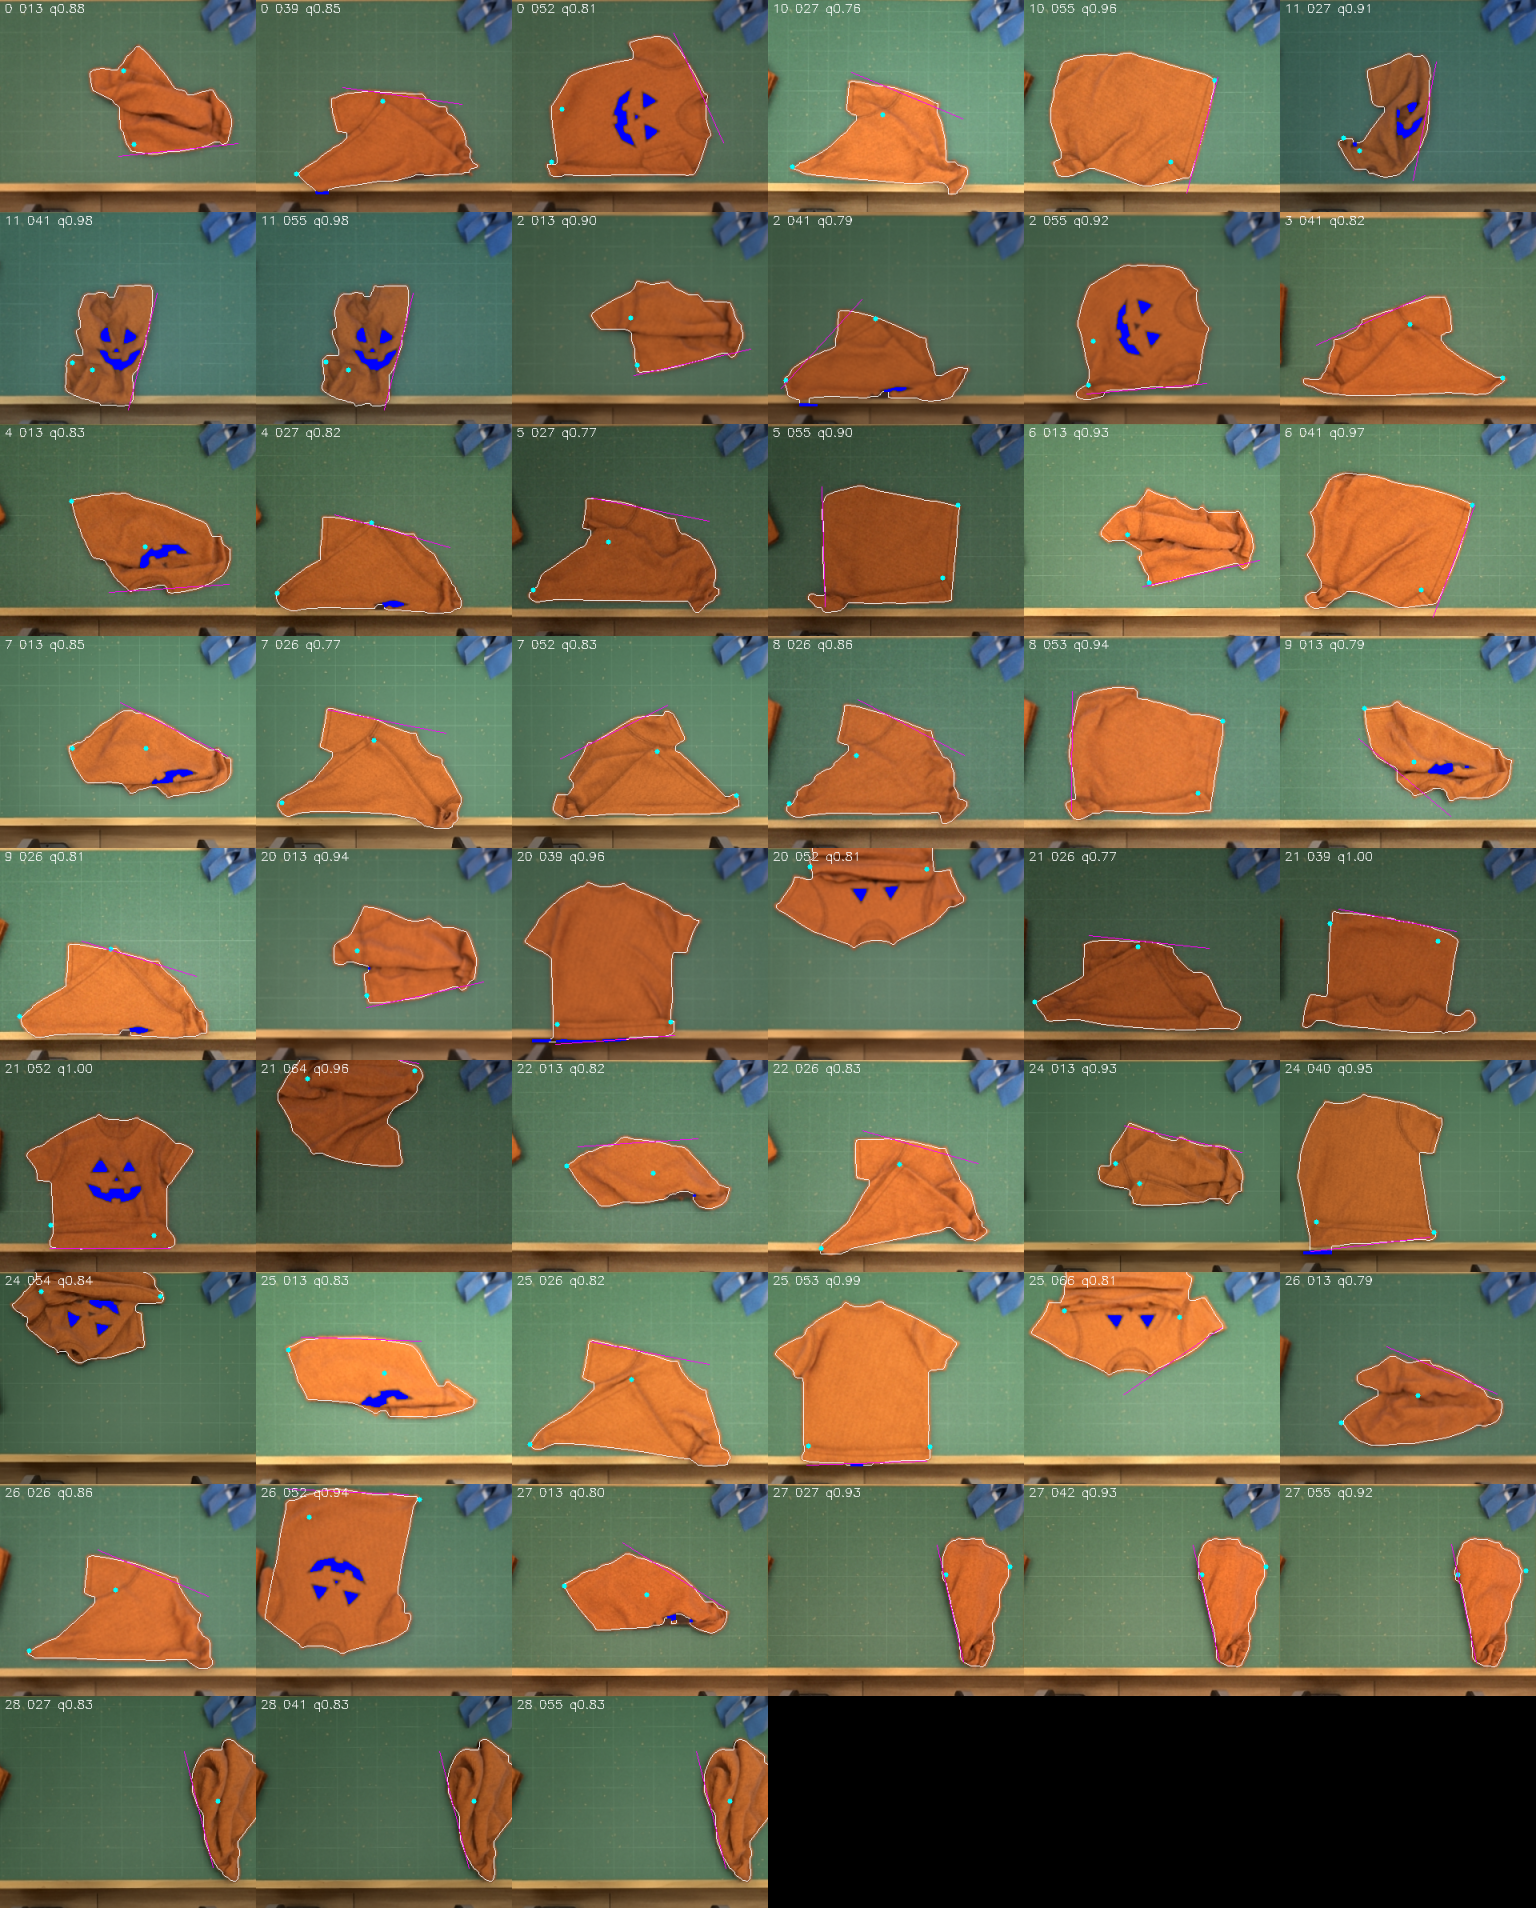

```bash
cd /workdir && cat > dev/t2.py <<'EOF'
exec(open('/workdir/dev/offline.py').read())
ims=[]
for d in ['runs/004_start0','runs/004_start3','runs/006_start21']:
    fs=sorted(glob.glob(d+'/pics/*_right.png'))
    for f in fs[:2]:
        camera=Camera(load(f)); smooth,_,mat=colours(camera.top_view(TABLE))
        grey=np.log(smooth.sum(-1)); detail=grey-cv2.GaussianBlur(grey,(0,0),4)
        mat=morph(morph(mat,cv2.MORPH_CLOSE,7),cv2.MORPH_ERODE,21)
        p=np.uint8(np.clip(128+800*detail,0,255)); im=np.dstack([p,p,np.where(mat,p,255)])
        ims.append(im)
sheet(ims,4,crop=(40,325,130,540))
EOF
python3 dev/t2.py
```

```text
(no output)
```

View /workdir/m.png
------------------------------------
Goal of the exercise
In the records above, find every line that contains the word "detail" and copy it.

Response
        grey=np.log(smooth.sum(-1)); detail=grey-cv2.GaussianBlur(grey,(0,0),4)
        p=np.uint8(np.clip(128+800*detail,0,255)); im=np.dstack([p,p,np.where(mat,p,255)])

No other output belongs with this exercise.